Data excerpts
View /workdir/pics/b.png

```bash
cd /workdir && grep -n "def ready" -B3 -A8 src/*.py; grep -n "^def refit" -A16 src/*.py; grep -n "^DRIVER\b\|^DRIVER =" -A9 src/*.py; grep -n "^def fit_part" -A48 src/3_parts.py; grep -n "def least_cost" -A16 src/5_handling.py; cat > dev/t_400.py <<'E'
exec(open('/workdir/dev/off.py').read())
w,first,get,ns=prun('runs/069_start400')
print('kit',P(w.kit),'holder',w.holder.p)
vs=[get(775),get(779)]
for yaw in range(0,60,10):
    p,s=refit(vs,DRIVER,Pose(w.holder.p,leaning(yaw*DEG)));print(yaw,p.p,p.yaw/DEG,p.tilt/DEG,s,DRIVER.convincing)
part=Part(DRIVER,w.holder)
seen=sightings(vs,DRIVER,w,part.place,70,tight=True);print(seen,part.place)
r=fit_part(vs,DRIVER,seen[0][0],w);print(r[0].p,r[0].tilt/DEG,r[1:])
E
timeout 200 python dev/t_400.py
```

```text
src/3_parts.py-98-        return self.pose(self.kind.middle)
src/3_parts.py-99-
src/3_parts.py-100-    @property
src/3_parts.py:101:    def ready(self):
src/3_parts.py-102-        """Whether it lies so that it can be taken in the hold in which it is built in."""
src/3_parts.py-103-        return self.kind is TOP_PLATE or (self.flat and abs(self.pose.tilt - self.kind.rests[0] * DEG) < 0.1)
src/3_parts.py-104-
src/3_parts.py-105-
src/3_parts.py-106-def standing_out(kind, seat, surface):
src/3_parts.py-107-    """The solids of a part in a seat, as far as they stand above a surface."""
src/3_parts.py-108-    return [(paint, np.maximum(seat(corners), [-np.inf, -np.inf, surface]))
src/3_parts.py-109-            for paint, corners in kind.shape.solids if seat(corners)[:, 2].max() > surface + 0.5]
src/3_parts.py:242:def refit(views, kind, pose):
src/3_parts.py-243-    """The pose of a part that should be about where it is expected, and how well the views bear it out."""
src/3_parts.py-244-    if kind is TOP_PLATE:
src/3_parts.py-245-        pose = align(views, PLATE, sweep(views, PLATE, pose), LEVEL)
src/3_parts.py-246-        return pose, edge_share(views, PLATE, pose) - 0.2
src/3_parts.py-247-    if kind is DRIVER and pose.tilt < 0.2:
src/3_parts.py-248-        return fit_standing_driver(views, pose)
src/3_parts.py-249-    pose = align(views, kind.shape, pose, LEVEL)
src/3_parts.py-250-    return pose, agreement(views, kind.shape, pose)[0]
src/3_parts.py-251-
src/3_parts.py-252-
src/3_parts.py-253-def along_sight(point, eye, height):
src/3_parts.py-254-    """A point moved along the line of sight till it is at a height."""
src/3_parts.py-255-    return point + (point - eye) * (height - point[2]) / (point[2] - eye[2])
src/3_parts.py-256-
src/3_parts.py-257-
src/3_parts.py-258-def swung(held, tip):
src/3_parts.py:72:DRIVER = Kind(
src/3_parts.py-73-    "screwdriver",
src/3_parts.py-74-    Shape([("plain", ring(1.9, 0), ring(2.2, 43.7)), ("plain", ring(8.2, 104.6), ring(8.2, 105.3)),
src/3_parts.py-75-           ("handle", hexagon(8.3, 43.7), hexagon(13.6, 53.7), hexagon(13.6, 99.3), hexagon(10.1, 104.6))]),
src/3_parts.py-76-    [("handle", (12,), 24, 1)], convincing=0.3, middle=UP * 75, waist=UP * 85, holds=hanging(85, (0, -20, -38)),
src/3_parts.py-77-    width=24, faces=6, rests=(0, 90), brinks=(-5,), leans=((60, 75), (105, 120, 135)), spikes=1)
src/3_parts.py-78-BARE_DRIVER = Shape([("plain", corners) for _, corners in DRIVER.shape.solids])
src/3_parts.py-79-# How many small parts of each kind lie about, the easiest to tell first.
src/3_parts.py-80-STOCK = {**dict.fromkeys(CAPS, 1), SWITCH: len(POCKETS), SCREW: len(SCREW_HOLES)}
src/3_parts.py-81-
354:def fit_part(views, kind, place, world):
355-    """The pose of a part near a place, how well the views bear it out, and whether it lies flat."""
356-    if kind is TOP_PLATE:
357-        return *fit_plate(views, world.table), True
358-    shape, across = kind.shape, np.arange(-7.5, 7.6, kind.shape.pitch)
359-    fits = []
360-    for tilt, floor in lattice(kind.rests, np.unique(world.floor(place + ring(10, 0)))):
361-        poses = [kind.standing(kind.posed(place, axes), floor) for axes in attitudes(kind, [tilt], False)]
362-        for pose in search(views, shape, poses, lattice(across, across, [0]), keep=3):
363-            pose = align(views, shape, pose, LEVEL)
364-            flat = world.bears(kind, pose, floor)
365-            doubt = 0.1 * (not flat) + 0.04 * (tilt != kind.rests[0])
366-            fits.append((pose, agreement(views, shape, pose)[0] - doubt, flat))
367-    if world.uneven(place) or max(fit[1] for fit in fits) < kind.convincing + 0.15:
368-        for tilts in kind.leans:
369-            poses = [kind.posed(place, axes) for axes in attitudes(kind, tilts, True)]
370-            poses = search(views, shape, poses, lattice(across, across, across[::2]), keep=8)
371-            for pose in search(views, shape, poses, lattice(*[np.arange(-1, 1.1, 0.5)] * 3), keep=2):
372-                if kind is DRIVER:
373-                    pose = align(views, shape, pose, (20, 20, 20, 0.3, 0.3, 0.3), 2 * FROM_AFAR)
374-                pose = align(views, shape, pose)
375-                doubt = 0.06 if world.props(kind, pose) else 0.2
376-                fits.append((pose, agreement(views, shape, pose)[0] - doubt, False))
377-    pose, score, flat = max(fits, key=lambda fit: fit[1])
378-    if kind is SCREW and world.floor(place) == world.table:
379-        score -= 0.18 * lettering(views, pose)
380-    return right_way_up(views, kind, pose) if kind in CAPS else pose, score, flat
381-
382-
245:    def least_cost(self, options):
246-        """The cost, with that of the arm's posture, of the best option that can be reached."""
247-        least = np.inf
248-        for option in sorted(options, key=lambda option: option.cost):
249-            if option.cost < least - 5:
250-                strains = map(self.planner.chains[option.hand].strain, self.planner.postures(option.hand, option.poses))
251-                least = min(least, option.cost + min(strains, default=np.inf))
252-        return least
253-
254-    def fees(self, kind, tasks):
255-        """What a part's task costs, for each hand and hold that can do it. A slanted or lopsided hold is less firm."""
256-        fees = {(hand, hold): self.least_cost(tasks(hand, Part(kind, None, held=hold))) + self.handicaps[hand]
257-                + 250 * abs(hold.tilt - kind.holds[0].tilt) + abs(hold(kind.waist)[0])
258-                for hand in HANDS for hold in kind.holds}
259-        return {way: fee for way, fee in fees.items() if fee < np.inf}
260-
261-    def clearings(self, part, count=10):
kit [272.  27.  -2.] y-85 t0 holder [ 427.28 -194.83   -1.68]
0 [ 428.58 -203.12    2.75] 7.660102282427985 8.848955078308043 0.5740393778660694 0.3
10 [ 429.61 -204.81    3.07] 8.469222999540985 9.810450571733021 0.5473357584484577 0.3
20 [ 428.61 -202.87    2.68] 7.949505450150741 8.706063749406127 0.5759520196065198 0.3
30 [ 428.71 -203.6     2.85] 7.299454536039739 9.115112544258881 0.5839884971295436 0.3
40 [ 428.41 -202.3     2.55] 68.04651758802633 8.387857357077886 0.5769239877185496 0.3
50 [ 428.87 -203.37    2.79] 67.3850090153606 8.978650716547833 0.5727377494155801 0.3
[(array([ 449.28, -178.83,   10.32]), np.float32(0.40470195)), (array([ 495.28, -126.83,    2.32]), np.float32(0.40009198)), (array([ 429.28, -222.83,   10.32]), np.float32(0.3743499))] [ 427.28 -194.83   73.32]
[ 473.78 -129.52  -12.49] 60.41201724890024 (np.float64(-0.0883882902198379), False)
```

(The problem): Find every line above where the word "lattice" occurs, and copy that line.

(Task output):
360-    for tilt, floor in lattice(kind.rests, np.unique(world.floor(place + ring(10, 0)))):
362-        for pose in search(views, shape, poses, lattice(across, across, [0]), keep=3):
370-            poses = search(views, shape, poses, lattice(across, across, across[::2]), keep=8)
371-            for pose in search(views, shape, poses, lattice(*[np.arange(-1, 1.1, 0.5)] * 3), keep=2):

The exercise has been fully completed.